Interpretability and Mechanism-Auditing

The explicit factorization of the joint distribution allows forensic inspection, mechanism-level explanation, and stress testing. Comparison of SHAP attributions for the same real/test set, when training on either real or TabSCM-synthesized data, confirms strong alignment, highlighting the preservation of feature importances and real-world mechanisms.

Figure 6: SHAP value agreement between models trained on real versus TabSCM-generated synthetic data.

Figure 7: Mean absolute SHAP values for learned structural assignments show TabSCM recovers domain-consistent mechanisms.

Structural assignments can be independently interpreted and directly intervened upon, supporting counterfactual analysis and policy simulation at fine granularity.
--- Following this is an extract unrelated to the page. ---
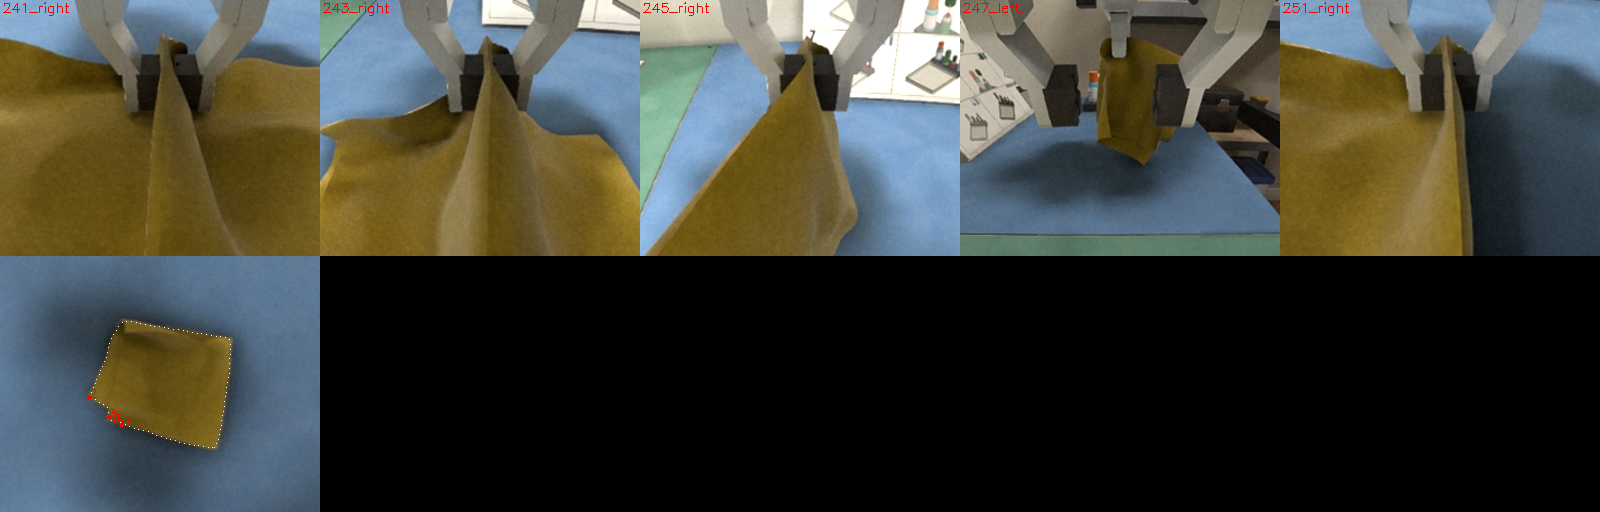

TabSCM generates plausible counterfactual examples with realistic attribute distributions, in contrast to predictor-driven recourse algorithms that may produce less plausible or semantically nonsensical counterfactuals under constraints.

Figure 8: Marginal distributions for free attributes in counterfactual examples generated by DiCE (model-agnostic) and TabSCM (mechanism-based).

Practical and Theoretical Implications

Integrating SCMs into tabular data synthesis marks a substantive methodological advancement by merging the transparency and modularity of classical structural modeling with the expressivity and flexibility of modern score-based diffusion and ensemble methods. Practically, TabSCM addresses regulatory, auditing, and fairness requirements in sensitive application domains by providing inspection-ready, interpretable data generation, native support for interventions, and facilitation of robust policy scenario analysis. Its modular design enables efficient resource scaling and rapid iteration over heterogeneous data types. Theoretically, this work demonstrates that explicit causal factorization can yield competitive or superior fidelity and utility, and can be computationally advantageous compared to monolithic deep neural synthesis.

TabSCM's explicit mechanisms unlock extensions in fairness-aware data generation, transparent data debugging, and simulation-based counterfactual explainability. The framework is immediately extensible to more sophisticated causal discovery and refitting approaches (e.g., inclusion of latent confounders, time-dependent or hierarchical models). Furthermore, as regulatory frameworks (such as the EU AI Act) begin to require explainable synthetic data for high-stakes applications, TabSCM provides an actionable architecture template.

Conclusion

TabSCM establishes a new practical standard for causally-sound, statistically faithful, and auditable tabular synthetic data generation. It shows that hybrid diffusion-ensemble conditional assignments within an SCM framework enable strong utility, low privacy risk, rapid sample generation, and robust fair counterfactual modeling. By making the data-generating process transparent, modular, and intervention-ready, TabSCM is positioned as a foundational architecture for future practical and responsible synthetic data workflows.